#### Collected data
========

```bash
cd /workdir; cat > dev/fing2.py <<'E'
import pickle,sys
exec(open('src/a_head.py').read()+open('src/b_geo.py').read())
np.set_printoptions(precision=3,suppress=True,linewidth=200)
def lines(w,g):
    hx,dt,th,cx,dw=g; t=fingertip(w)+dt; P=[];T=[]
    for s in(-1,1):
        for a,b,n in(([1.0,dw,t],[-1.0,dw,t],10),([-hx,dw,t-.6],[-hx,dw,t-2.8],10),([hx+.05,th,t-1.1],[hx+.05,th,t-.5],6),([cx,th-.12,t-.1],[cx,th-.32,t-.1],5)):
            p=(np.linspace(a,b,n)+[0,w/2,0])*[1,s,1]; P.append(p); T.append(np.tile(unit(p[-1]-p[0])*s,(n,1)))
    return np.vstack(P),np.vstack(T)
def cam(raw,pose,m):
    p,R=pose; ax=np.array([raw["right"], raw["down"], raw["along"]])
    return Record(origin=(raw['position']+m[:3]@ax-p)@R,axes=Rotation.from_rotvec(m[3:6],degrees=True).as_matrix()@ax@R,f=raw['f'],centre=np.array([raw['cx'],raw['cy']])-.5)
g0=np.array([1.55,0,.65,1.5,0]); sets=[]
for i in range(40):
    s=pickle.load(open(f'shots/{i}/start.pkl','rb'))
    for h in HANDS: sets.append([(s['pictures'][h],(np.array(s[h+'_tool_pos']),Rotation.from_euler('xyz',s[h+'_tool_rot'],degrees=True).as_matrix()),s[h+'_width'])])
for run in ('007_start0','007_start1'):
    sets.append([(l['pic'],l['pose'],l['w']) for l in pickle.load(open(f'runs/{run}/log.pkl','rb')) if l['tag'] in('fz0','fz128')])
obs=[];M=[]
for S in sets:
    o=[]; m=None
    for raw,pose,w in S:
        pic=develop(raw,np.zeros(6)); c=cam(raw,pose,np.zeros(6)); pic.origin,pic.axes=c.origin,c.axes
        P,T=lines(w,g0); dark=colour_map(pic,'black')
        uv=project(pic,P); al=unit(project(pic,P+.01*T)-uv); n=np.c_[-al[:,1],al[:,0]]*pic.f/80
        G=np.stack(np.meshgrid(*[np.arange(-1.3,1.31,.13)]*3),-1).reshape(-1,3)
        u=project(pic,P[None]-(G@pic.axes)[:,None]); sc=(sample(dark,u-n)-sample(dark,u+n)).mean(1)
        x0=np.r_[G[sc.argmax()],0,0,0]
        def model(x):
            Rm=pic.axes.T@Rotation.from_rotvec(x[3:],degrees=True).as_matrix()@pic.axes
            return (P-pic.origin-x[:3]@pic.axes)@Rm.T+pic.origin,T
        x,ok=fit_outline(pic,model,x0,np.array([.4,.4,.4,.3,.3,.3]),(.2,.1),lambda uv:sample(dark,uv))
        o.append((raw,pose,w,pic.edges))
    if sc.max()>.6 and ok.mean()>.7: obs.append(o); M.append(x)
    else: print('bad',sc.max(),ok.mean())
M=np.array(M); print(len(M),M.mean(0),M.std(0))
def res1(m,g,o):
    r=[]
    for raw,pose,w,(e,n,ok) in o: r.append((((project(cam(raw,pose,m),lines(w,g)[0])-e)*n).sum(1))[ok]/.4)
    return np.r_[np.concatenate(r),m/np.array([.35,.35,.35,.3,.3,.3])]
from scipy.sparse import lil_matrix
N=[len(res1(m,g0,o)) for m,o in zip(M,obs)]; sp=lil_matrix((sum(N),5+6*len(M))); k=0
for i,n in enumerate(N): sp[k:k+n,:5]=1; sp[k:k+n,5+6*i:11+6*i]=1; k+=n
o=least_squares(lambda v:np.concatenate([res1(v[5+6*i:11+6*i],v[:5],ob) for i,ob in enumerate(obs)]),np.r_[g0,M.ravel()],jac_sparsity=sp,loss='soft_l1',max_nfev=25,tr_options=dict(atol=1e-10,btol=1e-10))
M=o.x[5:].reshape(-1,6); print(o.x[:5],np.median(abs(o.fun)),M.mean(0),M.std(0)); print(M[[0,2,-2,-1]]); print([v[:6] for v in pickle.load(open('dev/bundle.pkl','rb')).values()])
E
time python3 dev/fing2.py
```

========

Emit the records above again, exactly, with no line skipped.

```bash
cd /workdir; cat > dev/fing2.py <<'E'
import pickle,sys
exec(open('src/a_head.py').read()+open('src/b_geo.py').read())
np.set_printoptions(precision=3,suppress=True,linewidth=200)
def lines(w,g):
    hx,dt,th,cx,dw=g; t=fingertip(w)+dt; P=[];T=[]
    for s in(-1,1):
        for a,b,n in(([1.0,dw,t],[-1.0,dw,t],10),([-hx,dw,t-.6],[-hx,dw,t-2.8],10),([hx+.05,th,t-1.1],[hx+.05,th,t-.5],6),([cx,th-.12,t-.1],[cx,th-.32,t-.1],5)):
            p=(np.linspace(a,b,n)+[0,w/2,0])*[1,s,1]; P.append(p); T.append(np.tile(unit(p[-1]-p[0])*s,(n,1)))
    return np.vstack(P),np.vstack(T)
def cam(raw,pose,m):
    p,R=pose; ax=np.array([raw["right"], raw["down"], raw["along"]])
    return Record(origin=(raw['position']+m[:3]@ax-p)@R,axes=Rotation.from_rotvec(m[3:6],degrees=True).as_matrix()@ax@R,f=raw['f'],centre=np.array([raw['cx'],raw['cy']])-.5)
g0=np.array([1.55,0,.65,1.5,0]); sets=[]
for i in range(40):
    s=pickle.load(open(f'shots/{i}/start.pkl','rb'))
    for h in HANDS: sets.append([(s['pictures'][h],(np.array(s[h+'_tool_pos']),Rotation.from_euler('xyz',s[h+'_tool_rot'],degrees=True).as_matrix()),s[h+'_width'])])
for run in ('007_start0','007_start1'):
    sets.append([(l['pic'],l['pose'],l['w']) for l in pickle.load(open(f'runs/{run}/log.pkl','rb')) if l['tag'] in('fz0','fz128')])
obs=[];M=[]
for S in sets:
    o=[]; m=None
    for raw,pose,w in S:
        pic=develop(raw,np.zeros(6)); c=cam(raw,pose,np.zeros(6)); pic.origin,pic.axes=c.origin,c.axes
        P,T=lines(w,g0); dark=colour_map(pic,'black')
        uv=project(pic,P); al=unit(project(pic,P+.01*T)-uv); n=np.c_[-al[:,1],al[:,0]]*pic.f/80
        G=np.stack(np.meshgrid(*[np.arange(-1.3,1.31,.13)]*3),-1).reshape(-1,3)
        u=project(pic,P[None]-(G@pic.axes)[:,None]); sc=(sample(dark,u-n)-sample(dark,u+n)).mean(1)
        x0=np.r_[G[sc.argmax()],0,0,0]
        def model(x):
            Rm=pic.axes.T@Rotation.from_rotvec(x[3:],degrees=True).as_matrix()@pic.axes
            return (P-pic.origin-x[:3]@pic.axes)@Rm.T+pic.origin,T
        x,ok=fit_outline(pic,model,x0,np.array([.4,.4,.4,.3,.3,.3]),(.2,.1),lambda uv:sample(dark,uv))
        o.append((raw,pose,w,pic.edges))
    if sc.max()>.6 and ok.mean()>.7: obs.append(o); M.append(x)
    else: print('bad',sc.max(),ok.mean())
M=np.array(M); print(len(M),M.mean(0),M.std(0))
def res1(m,g,o):
    r=[]
    for raw,pose,w,(e,n,ok) in o: r.append((((project(cam(raw,pose,m),lines(w,g)[0])-e)*n).sum(1))[ok]/.4)
    return np.r_[np.concatenate(r),m/np.array([.35,.35,.35,.3,.3,.3])]
from scipy.sparse import lil_matrix
N=[len(res1(m,g0,o)) for m,o in zip(M,obs)]; sp=lil_matrix((sum(N),5+6*len(M))); k=0
for i,n in enumerate(N): sp[k:k+n,:5]=1; sp[k:k+n,5+6*i:11+6*i]=1; k+=n
o=least_squares(lambda v:np.concatenate([res1(v[5+6*i:11+6*i],v[:5],ob) for i,ob in enumerate(obs)]),np.r_[g0,M.ravel()],jac_sparsity=sp,loss='soft_l1',max_nfev=25,tr_options=dict(atol=1e-10,btol=1e-10))
M=o.x[5:].reshape(-1,6); print(o.x[:5],np.median(abs(o.fun)),M.mean(0),M.std(0)); print(M[[0,2,-2,-1]]); print([v[:6] for v in pickle.load(open('dev/bundle.pkl','rb')).values()])
E
time python3 dev/fing2.py
```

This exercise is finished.